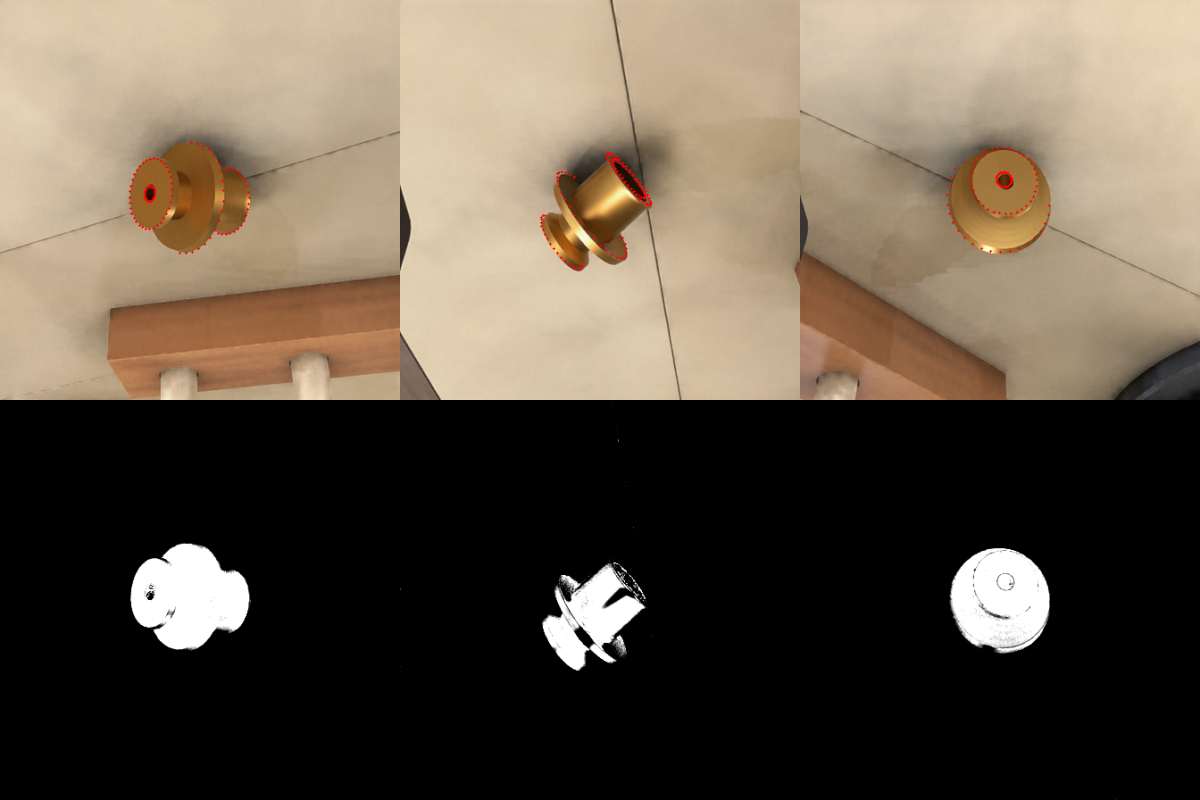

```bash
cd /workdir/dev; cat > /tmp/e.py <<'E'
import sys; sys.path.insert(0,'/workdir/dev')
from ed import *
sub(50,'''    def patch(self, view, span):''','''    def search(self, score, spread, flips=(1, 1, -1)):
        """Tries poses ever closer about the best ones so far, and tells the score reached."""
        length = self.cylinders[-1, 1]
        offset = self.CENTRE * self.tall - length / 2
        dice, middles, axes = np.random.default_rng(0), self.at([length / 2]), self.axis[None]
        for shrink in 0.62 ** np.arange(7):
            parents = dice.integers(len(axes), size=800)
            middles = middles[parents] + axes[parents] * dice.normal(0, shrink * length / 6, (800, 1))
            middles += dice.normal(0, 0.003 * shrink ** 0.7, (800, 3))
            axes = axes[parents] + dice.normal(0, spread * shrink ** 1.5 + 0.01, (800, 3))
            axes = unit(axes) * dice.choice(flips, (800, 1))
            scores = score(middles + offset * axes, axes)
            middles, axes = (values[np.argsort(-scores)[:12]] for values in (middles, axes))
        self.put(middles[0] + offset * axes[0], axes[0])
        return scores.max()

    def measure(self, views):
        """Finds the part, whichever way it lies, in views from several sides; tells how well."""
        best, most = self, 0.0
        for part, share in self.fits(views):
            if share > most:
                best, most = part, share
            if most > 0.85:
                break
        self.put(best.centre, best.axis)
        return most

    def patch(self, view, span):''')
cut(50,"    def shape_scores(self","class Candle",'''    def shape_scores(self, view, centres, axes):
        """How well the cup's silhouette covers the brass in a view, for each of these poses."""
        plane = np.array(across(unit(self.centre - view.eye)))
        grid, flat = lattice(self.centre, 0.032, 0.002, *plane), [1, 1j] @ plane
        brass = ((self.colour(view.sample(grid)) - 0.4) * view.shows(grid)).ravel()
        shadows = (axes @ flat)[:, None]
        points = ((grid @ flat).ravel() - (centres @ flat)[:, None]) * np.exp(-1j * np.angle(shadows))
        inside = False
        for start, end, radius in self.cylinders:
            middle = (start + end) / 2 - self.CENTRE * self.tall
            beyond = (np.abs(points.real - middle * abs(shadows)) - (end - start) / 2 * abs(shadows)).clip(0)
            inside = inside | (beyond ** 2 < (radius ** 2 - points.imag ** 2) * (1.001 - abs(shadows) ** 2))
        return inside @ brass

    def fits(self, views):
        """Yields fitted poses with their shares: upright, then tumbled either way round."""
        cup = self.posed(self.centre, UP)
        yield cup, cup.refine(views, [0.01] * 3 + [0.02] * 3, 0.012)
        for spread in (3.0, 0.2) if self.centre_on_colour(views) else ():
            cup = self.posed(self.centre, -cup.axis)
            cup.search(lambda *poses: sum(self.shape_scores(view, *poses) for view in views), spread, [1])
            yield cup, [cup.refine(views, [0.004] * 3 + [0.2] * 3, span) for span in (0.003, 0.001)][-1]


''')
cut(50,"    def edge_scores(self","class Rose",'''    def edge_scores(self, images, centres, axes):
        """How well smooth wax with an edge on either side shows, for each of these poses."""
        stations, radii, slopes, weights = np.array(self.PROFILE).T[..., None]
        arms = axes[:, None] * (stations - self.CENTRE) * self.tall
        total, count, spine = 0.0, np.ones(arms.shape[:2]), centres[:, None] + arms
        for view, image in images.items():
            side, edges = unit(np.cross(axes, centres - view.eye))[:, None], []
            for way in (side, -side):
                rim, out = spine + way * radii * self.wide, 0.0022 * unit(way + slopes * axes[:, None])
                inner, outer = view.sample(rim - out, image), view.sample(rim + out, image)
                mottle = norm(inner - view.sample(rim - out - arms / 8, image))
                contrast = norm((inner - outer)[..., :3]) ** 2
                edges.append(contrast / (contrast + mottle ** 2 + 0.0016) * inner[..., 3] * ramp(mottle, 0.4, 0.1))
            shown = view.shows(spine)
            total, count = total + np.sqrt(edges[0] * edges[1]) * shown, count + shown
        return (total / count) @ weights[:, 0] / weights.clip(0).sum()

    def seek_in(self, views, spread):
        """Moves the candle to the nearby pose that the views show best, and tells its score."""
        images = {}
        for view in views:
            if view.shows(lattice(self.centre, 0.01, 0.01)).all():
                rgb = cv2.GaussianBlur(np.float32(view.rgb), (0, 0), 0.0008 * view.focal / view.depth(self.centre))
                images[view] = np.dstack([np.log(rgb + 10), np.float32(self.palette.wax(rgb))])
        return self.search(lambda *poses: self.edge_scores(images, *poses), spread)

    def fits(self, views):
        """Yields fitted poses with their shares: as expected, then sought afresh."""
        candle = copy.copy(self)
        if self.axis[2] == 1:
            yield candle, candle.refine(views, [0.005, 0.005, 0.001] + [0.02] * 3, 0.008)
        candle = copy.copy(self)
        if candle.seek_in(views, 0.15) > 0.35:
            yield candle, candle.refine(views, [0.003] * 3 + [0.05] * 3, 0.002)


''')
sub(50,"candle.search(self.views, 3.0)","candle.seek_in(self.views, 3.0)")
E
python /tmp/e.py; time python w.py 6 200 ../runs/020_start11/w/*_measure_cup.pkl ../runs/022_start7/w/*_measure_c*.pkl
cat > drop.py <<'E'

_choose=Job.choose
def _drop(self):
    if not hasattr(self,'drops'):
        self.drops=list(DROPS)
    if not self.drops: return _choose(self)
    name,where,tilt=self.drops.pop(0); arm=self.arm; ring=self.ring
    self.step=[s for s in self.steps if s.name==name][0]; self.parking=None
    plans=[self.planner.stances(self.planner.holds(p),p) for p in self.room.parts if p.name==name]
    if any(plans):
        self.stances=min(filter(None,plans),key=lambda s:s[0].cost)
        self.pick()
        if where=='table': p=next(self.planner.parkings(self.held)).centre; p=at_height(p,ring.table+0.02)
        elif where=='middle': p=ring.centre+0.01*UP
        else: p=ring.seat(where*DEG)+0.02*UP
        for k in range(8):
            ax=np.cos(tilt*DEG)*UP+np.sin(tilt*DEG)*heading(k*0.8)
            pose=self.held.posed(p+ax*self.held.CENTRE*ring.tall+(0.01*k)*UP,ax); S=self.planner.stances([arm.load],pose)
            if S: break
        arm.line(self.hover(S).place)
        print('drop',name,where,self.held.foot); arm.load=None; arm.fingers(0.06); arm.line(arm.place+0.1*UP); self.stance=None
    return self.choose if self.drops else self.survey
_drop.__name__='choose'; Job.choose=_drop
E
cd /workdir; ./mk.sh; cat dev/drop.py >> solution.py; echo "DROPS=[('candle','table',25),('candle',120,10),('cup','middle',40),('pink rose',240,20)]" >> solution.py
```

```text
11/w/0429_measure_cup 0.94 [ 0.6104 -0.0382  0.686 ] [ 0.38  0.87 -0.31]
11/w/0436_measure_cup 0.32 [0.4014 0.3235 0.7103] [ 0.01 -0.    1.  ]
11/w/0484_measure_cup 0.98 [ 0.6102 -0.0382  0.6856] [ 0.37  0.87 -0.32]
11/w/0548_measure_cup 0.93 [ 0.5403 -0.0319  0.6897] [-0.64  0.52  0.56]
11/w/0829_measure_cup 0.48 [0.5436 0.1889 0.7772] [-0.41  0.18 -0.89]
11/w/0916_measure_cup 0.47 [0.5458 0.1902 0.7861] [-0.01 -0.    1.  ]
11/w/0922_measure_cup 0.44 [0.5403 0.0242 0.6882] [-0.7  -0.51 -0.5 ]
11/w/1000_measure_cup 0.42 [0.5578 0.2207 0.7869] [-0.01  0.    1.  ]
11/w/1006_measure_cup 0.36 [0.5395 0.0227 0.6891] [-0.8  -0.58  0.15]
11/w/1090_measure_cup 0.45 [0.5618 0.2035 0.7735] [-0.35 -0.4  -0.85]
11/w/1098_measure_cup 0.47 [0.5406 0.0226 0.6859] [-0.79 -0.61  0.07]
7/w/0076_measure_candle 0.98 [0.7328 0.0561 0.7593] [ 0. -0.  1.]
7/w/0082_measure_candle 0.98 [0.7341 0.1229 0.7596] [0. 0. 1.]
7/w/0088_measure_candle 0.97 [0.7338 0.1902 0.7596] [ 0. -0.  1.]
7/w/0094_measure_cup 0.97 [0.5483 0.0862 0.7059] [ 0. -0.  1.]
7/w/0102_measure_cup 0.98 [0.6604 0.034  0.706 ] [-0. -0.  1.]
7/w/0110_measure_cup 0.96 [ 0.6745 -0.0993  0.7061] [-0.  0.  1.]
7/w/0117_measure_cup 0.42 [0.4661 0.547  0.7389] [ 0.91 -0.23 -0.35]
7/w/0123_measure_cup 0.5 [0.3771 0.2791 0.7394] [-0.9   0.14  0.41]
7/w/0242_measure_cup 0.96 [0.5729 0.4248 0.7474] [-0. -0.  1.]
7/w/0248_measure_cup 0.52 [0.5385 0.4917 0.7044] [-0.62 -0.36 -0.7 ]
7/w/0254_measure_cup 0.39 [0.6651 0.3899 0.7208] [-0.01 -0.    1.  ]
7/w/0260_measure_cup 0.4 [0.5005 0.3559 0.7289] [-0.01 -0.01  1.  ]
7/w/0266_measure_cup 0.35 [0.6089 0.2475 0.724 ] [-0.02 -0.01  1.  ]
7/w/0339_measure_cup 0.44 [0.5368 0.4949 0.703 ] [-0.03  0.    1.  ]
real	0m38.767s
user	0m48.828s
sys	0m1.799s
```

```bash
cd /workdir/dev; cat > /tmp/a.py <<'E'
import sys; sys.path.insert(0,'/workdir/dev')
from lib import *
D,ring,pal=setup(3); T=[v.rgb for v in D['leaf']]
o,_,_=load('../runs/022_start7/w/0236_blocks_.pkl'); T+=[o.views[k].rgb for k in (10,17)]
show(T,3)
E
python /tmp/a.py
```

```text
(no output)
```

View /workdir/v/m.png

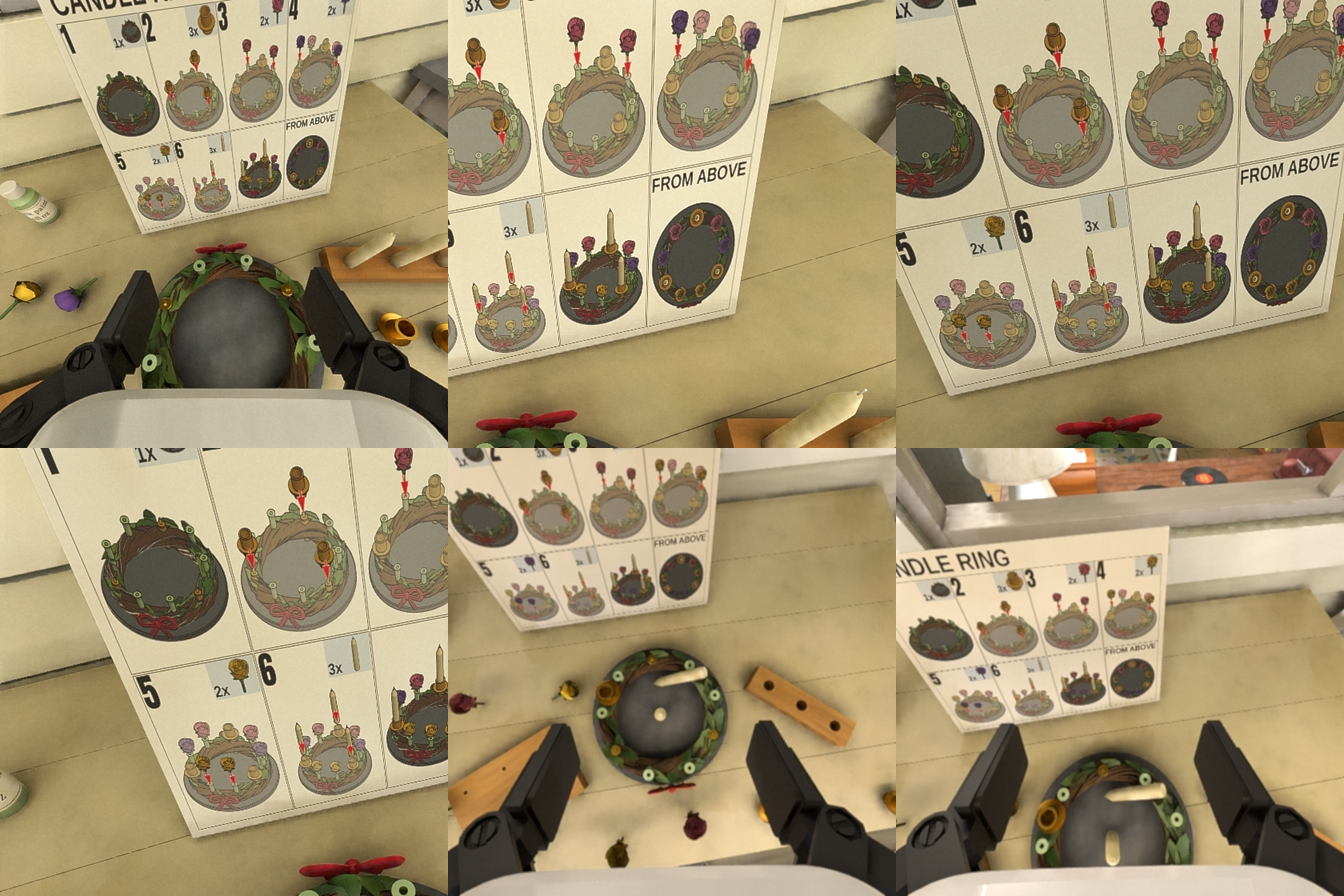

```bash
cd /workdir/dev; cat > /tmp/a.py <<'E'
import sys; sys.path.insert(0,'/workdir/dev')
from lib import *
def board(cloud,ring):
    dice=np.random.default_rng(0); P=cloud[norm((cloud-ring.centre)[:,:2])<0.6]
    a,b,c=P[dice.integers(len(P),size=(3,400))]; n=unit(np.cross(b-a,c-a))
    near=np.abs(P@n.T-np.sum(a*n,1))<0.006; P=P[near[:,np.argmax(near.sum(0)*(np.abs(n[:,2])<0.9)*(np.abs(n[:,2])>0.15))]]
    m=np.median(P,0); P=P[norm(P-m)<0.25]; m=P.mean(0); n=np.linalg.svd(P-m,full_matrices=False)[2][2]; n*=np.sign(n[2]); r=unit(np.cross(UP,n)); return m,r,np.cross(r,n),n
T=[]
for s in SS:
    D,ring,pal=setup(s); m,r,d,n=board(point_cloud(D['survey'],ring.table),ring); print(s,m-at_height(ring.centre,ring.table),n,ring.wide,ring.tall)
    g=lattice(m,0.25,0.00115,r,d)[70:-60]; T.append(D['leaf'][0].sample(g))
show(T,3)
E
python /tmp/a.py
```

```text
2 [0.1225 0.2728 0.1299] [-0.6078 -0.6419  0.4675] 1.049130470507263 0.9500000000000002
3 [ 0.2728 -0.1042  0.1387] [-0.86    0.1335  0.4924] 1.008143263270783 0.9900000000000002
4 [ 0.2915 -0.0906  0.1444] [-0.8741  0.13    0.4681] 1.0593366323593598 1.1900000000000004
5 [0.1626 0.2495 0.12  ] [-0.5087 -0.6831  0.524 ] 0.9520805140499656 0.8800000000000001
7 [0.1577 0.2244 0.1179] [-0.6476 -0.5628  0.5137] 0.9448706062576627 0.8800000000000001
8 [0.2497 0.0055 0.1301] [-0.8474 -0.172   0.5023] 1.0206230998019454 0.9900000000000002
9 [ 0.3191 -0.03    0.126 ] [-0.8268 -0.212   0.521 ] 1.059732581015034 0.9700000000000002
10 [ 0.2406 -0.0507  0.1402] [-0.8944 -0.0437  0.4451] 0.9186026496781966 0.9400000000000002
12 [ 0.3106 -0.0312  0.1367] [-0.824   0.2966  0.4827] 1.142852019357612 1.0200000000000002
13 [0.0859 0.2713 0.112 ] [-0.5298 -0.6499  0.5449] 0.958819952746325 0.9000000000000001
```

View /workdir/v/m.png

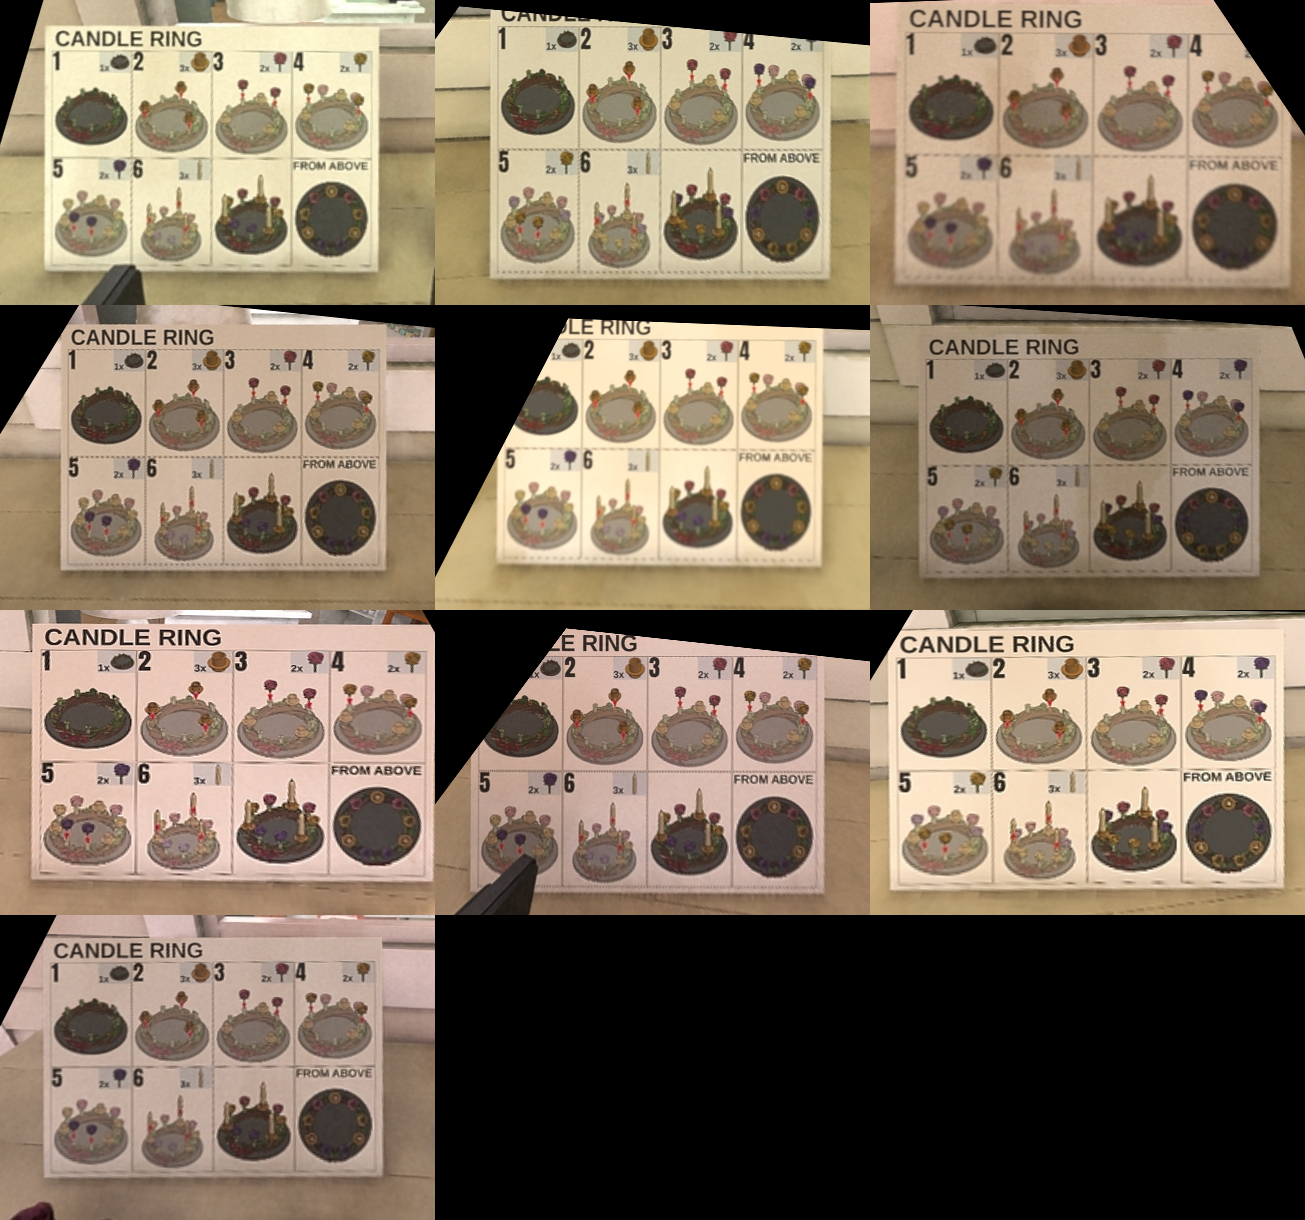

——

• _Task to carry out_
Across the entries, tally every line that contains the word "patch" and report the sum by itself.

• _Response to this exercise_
2